Objective: To investigate the effect of 4 weeks of treatment with liraglutide on insulin dose and glycemic control in type 1 diabetic patients with and without residual β-cell function.

Research design and methods: Ten type 1 diabetic patients with residual β-cell function (C-peptide positive) and 19 without (C-peptide negative) were studied. All C-peptide-positive patients were treated with liraglutide plus insulin, whereas C-peptide-negative patients were randomly assigned to liraglutide plus insulin or insulin monotherapy. Continuous glucose monitoring with identical food intake and physical activity was performed before (week 0) and during (week 4) treatment. Differences in insulin dose; HbA1c; time spent with blood glucose<3.9, >10, and 3.9-9.9 mmol/L; and body weight were evaluated.

Results: Insulin dose decreased from 0.50±0.06 to 0.31±0.08 units/kg per day (P<0.001) in C-peptide-positive patients and from 0.72±0.08 to 0.59±0.06 units/kg per day (P<0.01) in C-peptide-negative patients treated with liraglutide but did not change with insulin monotherapy. HbA1c decreased in both liraglutide-treated groups. The percent reduction in daily insulin dose was positively correlated with β-cell function at baseline, and two patients discontinued insulin treatment. In C-peptide-positive patients, time spent with blood glucose<3.9 mmol/L decreased from 3.0 to 1.0 h (P=0.03). A total of 18 of 19 patients treated with liraglutide lost weight during treatment (mean [range] -2.3±0.3 kg [-0.5 to -5.1]; P<0.001). Transient gastrointestinal adverse effects occurred in almost all patients treated with liraglutide.

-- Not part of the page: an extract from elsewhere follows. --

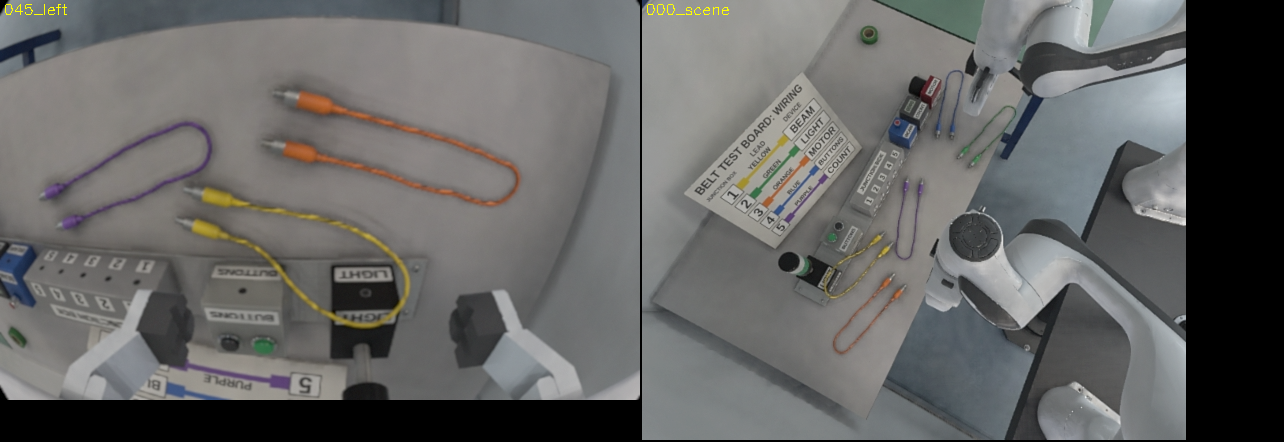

Conclusions: Treatment with liraglutide in type 1 diabetic patients reduces insulin dose with improved or unaltered glycemic control.

Trial registration: ClinicalTrials.gov NCT00993720.

Figure 1

Blood glucose evaluated from 24 h continuous glucose monitoring as mean blood glucose during 3 days with self-reported identical meals and physical activity before (week 0) and during (week 4) treatment with liraglutide. A: A total of 10 type 1 diabetic patients with residual β-cell function treated with liraglutide and insulin. B: A total of nine type 1 diabetic patients without residual β-cell function treated with liraglutide and insulin. C: A total of 10 type 1 diabetic patients without residual β-cell function treated with insulin alone. *P < 0.05 between week 0 and week 4 within the same group.

Figure 2

Time course of plasma glucose (A) and glucagon (B) during a mixed meal followed by 45 min cycling (120–165 min) in nine type 1 diabetic patients before (week 0, blue circles) and during (week 4, red circles) treatment with liraglutide. Arrow: meal served. If two-way repeated-measures ANOVA resulted in significant difference (time × trial), Student paired t tests were performed at each time point. *P < 0.05.